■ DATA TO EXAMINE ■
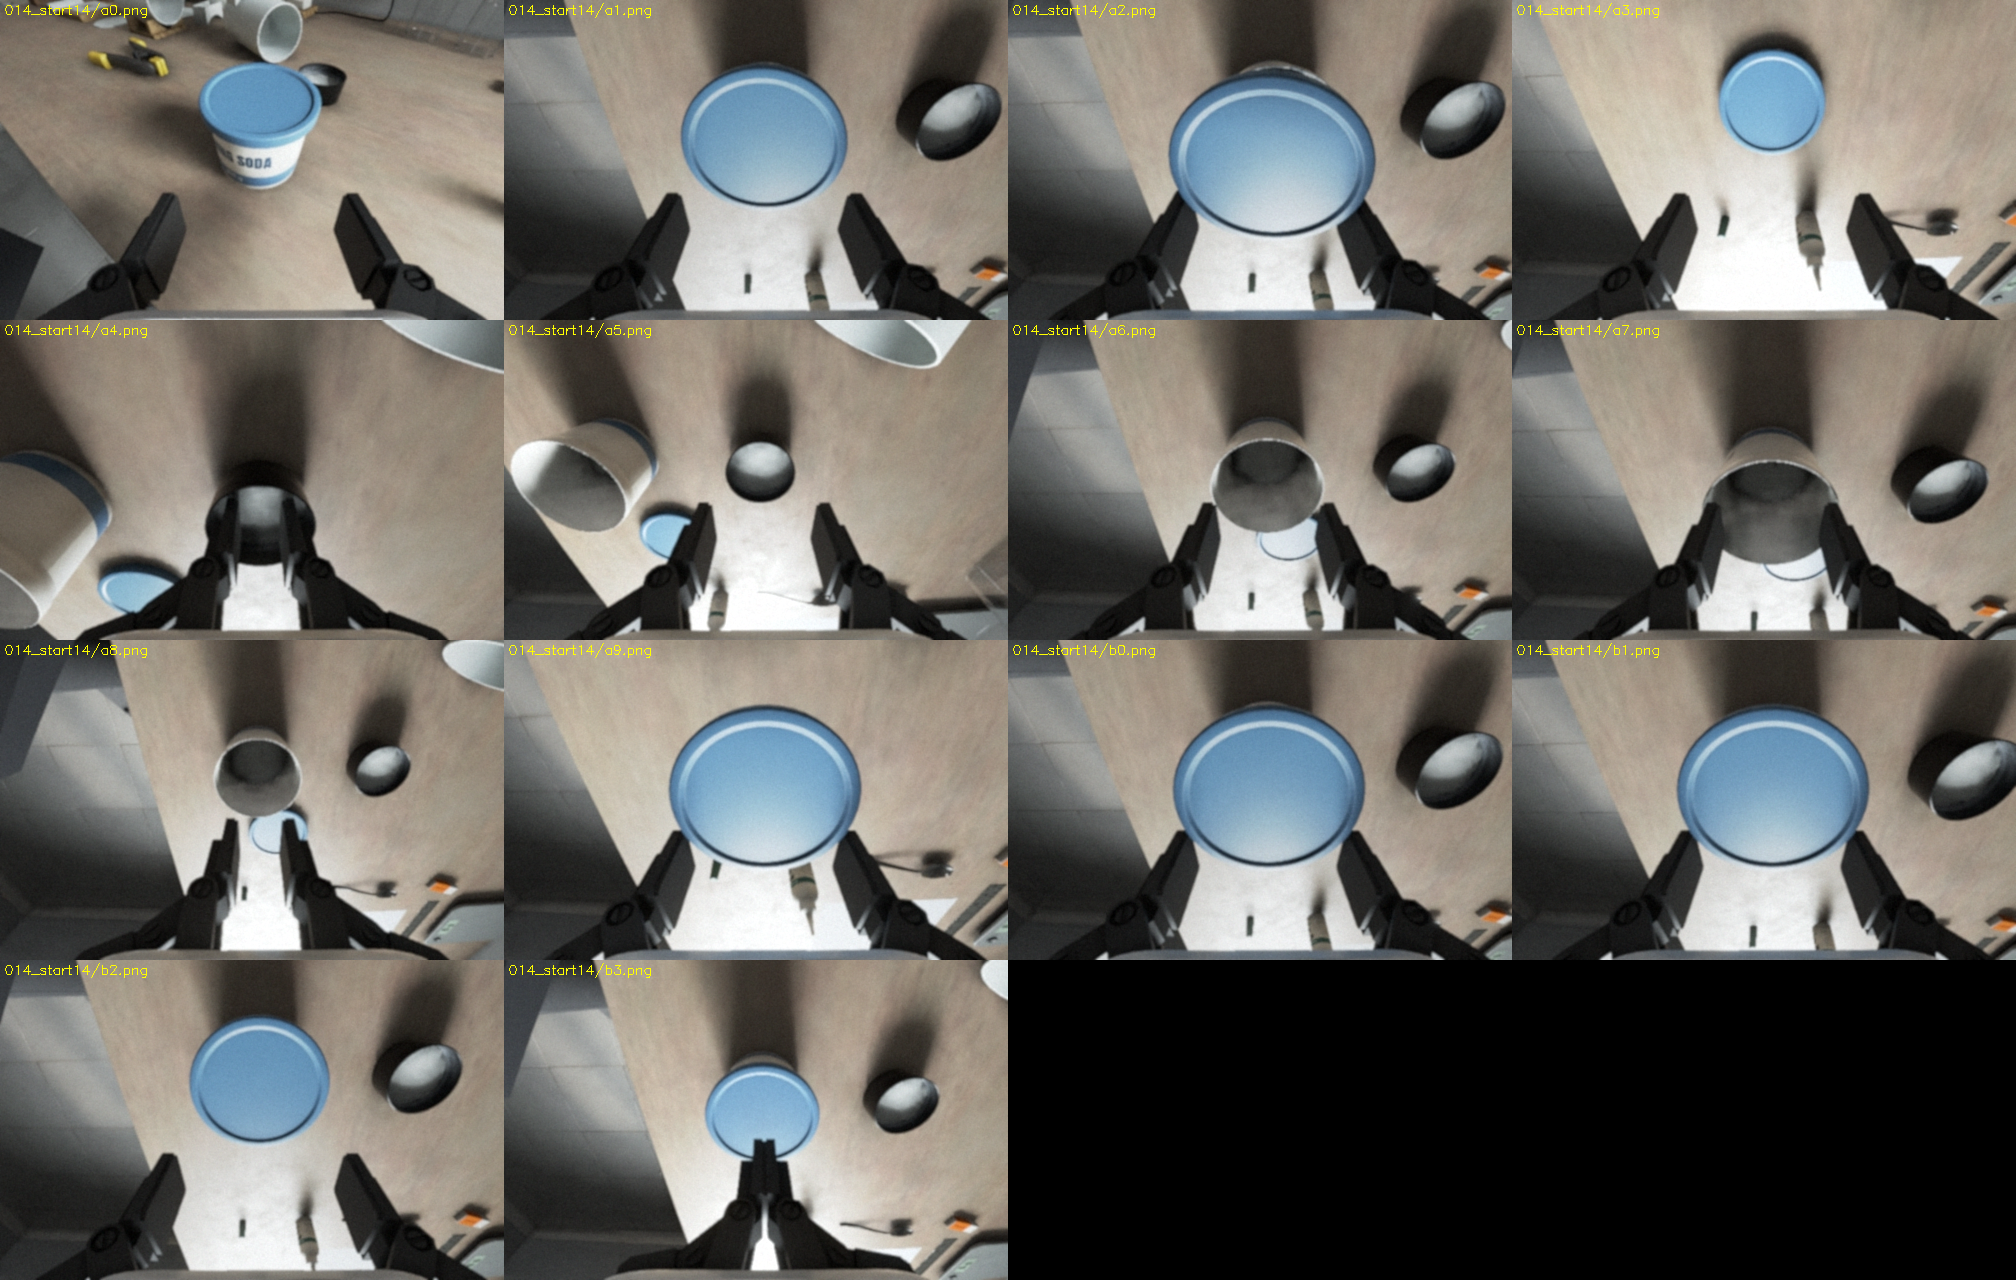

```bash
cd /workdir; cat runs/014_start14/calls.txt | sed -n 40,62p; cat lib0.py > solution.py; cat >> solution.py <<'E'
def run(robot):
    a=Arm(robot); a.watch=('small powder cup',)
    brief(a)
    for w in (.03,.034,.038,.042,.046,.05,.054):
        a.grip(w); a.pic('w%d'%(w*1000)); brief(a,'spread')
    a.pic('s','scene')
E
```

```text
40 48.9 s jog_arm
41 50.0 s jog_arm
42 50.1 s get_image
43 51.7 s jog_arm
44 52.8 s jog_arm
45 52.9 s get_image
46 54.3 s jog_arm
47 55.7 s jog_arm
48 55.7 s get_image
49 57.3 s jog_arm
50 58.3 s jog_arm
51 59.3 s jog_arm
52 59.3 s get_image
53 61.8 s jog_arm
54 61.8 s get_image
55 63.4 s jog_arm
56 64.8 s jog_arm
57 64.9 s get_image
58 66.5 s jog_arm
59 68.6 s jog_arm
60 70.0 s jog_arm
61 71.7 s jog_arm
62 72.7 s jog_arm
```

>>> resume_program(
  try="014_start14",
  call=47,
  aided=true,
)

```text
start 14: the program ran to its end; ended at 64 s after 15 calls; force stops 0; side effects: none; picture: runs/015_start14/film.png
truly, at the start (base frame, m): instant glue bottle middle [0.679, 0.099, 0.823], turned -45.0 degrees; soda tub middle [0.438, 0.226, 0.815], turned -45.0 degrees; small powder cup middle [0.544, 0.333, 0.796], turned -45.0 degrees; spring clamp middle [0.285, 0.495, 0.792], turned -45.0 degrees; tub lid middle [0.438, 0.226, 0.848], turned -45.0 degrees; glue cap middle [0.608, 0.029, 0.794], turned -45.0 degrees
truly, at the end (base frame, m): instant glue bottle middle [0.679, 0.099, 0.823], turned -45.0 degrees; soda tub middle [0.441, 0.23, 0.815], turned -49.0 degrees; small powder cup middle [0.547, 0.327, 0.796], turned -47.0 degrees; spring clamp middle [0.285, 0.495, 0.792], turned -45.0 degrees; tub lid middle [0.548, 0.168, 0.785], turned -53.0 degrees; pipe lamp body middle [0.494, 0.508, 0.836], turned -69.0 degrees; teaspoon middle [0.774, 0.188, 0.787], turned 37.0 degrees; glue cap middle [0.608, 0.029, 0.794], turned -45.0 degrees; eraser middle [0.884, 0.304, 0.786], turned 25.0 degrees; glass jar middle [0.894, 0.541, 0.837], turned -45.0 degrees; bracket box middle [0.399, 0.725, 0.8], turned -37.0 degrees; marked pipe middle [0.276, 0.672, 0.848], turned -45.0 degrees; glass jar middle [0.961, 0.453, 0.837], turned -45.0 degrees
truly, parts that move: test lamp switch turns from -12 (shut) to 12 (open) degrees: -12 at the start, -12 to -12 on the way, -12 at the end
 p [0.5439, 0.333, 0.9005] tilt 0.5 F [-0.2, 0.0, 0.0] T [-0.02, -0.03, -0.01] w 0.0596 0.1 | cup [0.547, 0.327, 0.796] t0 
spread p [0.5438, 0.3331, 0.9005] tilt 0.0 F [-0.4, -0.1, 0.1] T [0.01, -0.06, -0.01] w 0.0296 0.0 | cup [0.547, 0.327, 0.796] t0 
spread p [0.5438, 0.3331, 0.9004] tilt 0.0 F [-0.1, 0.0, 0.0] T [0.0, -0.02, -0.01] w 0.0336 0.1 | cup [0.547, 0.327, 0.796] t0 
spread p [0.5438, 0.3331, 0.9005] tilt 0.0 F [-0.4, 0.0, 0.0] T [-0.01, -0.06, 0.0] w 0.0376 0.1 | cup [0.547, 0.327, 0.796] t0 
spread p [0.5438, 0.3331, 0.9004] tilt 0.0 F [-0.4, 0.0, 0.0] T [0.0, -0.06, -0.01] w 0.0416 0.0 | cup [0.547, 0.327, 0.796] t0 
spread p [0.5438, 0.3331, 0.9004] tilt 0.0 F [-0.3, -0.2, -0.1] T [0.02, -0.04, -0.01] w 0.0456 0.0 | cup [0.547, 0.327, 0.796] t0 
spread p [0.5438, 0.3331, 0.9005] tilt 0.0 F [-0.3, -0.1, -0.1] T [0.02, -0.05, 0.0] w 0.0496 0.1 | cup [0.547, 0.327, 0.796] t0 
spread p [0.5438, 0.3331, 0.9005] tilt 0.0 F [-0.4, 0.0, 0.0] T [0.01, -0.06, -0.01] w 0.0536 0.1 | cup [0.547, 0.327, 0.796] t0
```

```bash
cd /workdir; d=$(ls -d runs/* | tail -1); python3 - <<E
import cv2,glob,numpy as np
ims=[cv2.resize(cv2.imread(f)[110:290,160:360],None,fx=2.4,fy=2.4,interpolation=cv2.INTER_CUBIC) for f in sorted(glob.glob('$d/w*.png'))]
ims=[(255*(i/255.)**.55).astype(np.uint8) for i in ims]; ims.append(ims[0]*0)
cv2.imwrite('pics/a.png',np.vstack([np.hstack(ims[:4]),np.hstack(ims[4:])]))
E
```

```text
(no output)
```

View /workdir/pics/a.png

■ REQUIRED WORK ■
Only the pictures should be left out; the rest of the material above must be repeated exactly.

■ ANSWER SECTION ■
```bash
cd /workdir; cat runs/014_start14/calls.txt | sed -n 40,62p; cat lib0.py > solution.py; cat >> solution.py <<'E'
def run(robot):
    a=Arm(robot); a.watch=('small powder cup',)
    brief(a)
    for w in (.03,.034,.038,.042,.046,.05,.054):
        a.grip(w); a.pic('w%d'%(w*1000)); brief(a,'spread')
    a.pic('s','scene')
E
```

```text
40 48.9 s jog_arm
41 50.0 s jog_arm
42 50.1 s get_image
43 51.7 s jog_arm
44 52.8 s jog_arm
45 52.9 s get_image
46 54.3 s jog_arm
47 55.7 s jog_arm
48 55.7 s get_image
49 57.3 s jog_arm
50 58.3 s jog_arm
51 59.3 s jog_arm
52 59.3 s get_image
53 61.8 s jog_arm
54 61.8 s get_image
55 63.4 s jog_arm
56 64.8 s jog_arm
57 64.9 s get_image
58 66.5 s jog_arm
59 68.6 s jog_arm
60 70.0 s jog_arm
61 71.7 s jog_arm
62 72.7 s jog_arm
```

>>> resume_program(
  try="014_start14",
  call=47,
  aided=true,
)

```text
start 14: the program ran to its end; ended at 64 s after 15 calls; force stops 0; side effects: none; picture: runs/015_start14/film.png
truly, at the start (base frame, m): instant glue bottle middle [0.679, 0.099, 0.823], turned -45.0 degrees; soda tub middle [0.438, 0.226, 0.815], turned -45.0 degrees; small powder cup middle [0.544, 0.333, 0.796], turned -45.0 degrees; spring clamp middle [0.285, 0.495, 0.792], turned -45.0 degrees; tub lid middle [0.438, 0.226, 0.848], turned -45.0 degrees; glue cap middle [0.608, 0.029, 0.794], turned -45.0 degrees
truly, at the end (base frame, m): instant glue bottle middle [0.679, 0.099, 0.823], turned -45.0 degrees; soda tub middle [0.441, 0.23, 0.815], turned -49.0 degrees; small powder cup middle [0.547, 0.327, 0.796], turned -47.0 degrees; spring clamp middle [0.285, 0.495, 0.792], turned -45.0 degrees; tub lid middle [0.548, 0.168, 0.785], turned -53.0 degrees; pipe lamp body middle [0.494, 0.508, 0.836], turned -69.0 degrees; teaspoon middle [0.774, 0.188, 0.787], turned 37.0 degrees; glue cap middle [0.608, 0.029, 0.794], turned -45.0 degrees; eraser middle [0.884, 0.304, 0.786], turned 25.0 degrees; glass jar middle [0.894, 0.541, 0.837], turned -45.0 degrees; bracket box middle [0.399, 0.725, 0.8], turned -37.0 degrees; marked pipe middle [0.276, 0.672, 0.848], turned -45.0 degrees; glass jar middle [0.961, 0.453, 0.837], turned -45.0 degrees
truly, parts that move: test lamp switch turns from -12 (shut) to 12 (open) degrees: -12 at the start, -12 to -12 on the way, -12 at the end
 p [0.5439, 0.333, 0.9005] tilt 0.5 F [-0.2, 0.0, 0.0] T [-0.02, -0.03, -0.01] w 0.0596 0.1 | cup [0.547, 0.327, 0.796] t0 
spread p [0.5438, 0.3331, 0.9005] tilt 0.0 F [-0.4, -0.1, 0.1] T [0.01, -0.06, -0.01] w 0.0296 0.0 | cup [0.547, 0.327, 0.796] t0 
spread p [0.5438, 0.3331, 0.9004] tilt 0.0 F [-0.1, 0.0, 0.0] T [0.0, -0.02, -0.01] w 0.0336 0.1 | cup [0.547, 0.327, 0.796] t0 
spread p [0.5438, 0.3331, 0.9005] tilt 0.0 F [-0.4, 0.0, 0.0] T [-0.01, -0.06, 0.0] w 0.0376 0.1 | cup [0.547, 0.327, 0.796] t0 
spread p [0.5438, 0.3331, 0.9004] tilt 0.0 F [-0.4, 0.0, 0.0] T [0.0, -0.06, -0.01] w 0.0416 0.0 | cup [0.547, 0.327, 0.796] t0 
spread p [0.5438, 0.3331, 0.9004] tilt 0.0 F [-0.3, -0.2, -0.1] T [0.02, -0.04, -0.01] w 0.0456 0.0 | cup [0.547, 0.327, 0.796] t0 
spread p [0.5438, 0.3331, 0.9005] tilt 0.0 F [-0.3, -0.1, -0.1] T [0.02, -0.05, 0.0] w 0.0496 0.1 | cup [0.547, 0.327, 0.796] t0 
spread p [0.5438, 0.3331, 0.9005] tilt 0.0 F [-0.4, 0.0, 0.0] T [0.01, -0.06, -0.01] w 0.0536 0.1 | cup [0.547, 0.327, 0.796] t0
```

```bash
cd /workdir; d=$(ls -d runs/* | tail -1); python3 - <<E
import cv2,glob,numpy as np
ims=[cv2.resize(cv2.imread(f)[110:290,160:360],None,fx=2.4,fy=2.4,interpolation=cv2.INTER_CUBIC) for f in sorted(glob.glob('$d/w*.png'))]
ims=[(255*(i/255.)**.55).astype(np.uint8) for i in ims]; ims.append(ims[0]*0)
cv2.imwrite('pics/a.png',np.vstack([np.hstack(ims[:4]),np.hstack(ims[4:])]))
E
```

```text
(no output)
```

View /workdir/pics/a.png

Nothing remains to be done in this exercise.